= Western Lakes Activities Association =

Athletic conference

The Western Lakes Activities Association was an athletic conference for high schools located in western Wayne and southern Oakland Counties in Michigan from 1982 through 2007. The twelve schools of the WLAA merged with the Kensington Valley Conference, schools from the Oakland Activities Association, and newly opening schools to form the Kensington Lakes Activities Association in 2008.

==History==

The WLAA was formed in 1982 from the merger of the Western Six Activities Association and the Inter-Lakes League, with two schools from the Suburban Eight League. The Western Six had lost Waterford Mott to the Greater Oakland Activities Association after 1980, while the Inter-Lakes League lost White Lake Lakeland to the Kensington Valley Conference, and Pontiac Northern did not field a team for 1981, leaving the ILL with four teams. Livonia Bentley and Plymouth-Salem came from the Suburban Eight to align themselves with more local rivals, including Livonia Churchill, Livonia Stevenson, and Plymouth-Canton.
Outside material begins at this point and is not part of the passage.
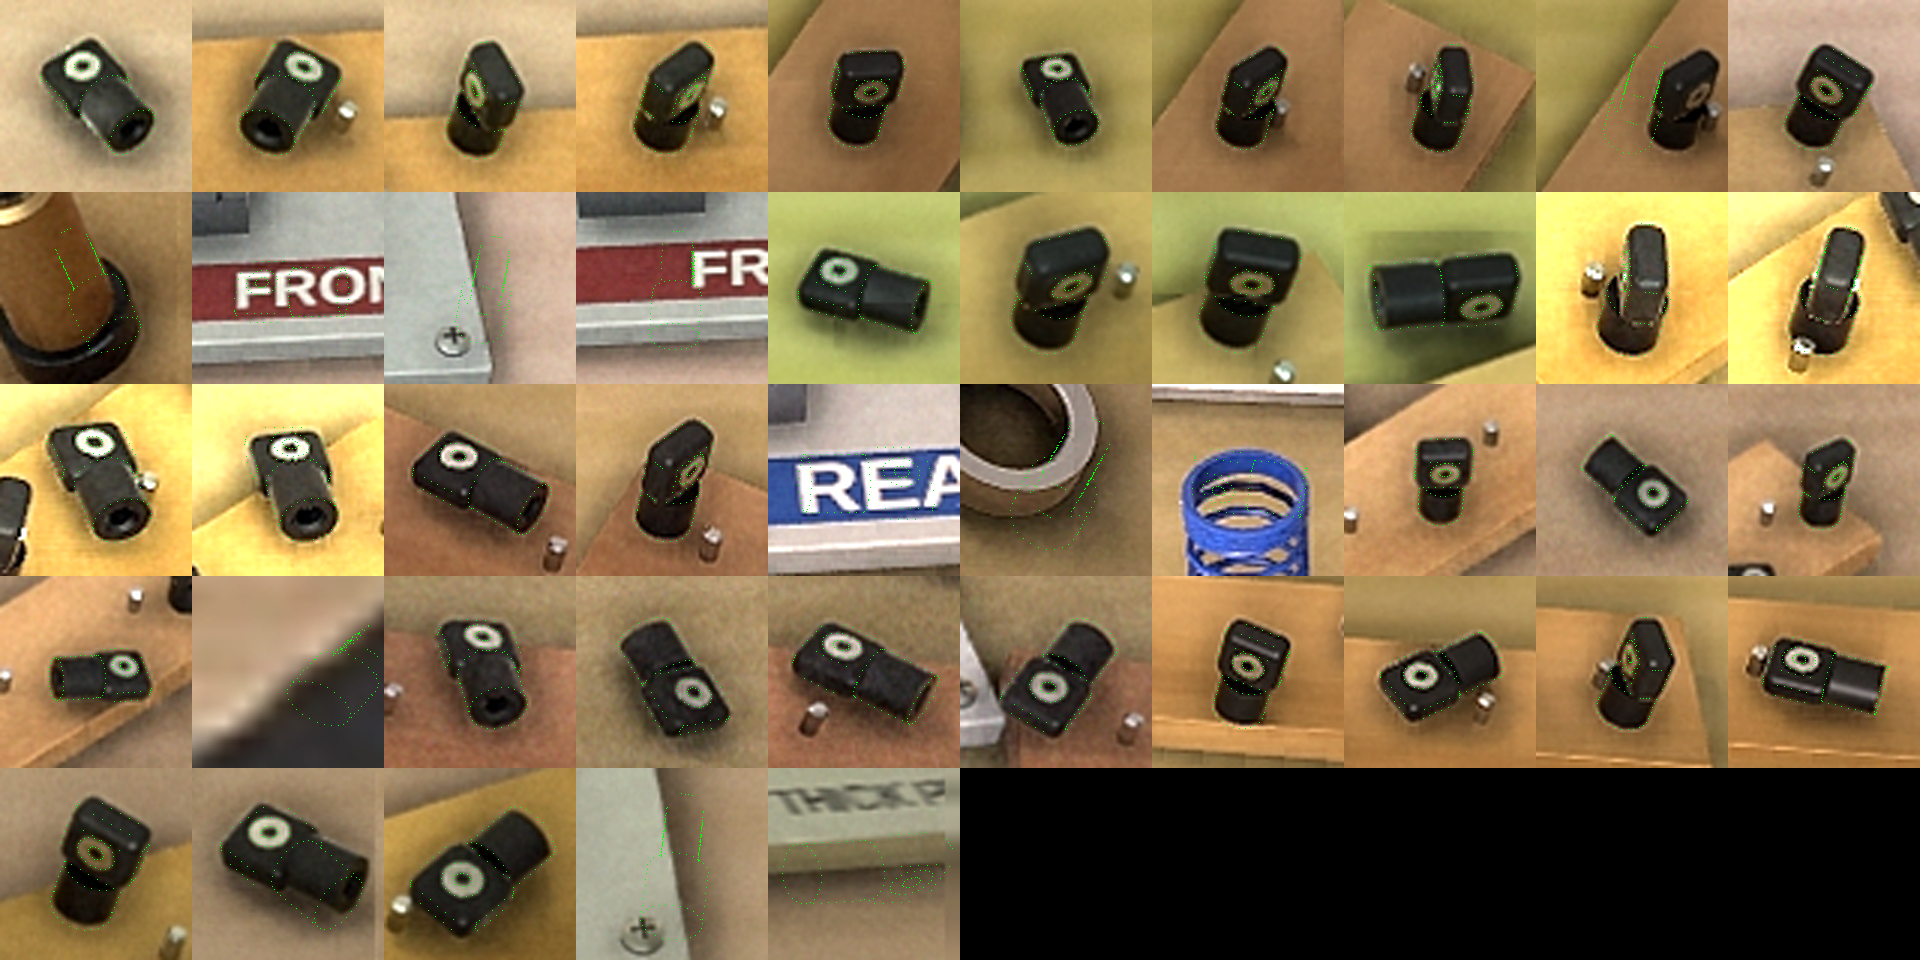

The extant school from the ILL, Waterford High School, joined Waterford Mott in the Greater Oakland conference before closing in 1983.

The initial roster of 10 schools was divided into two divisions, the Western and Lakes Divisions, and remained the same until 1985, when Livonia Bentley closed, and three schools joined from the Northwest Suburban League. The 1985 alignment remained the same through the 2001-02 school year.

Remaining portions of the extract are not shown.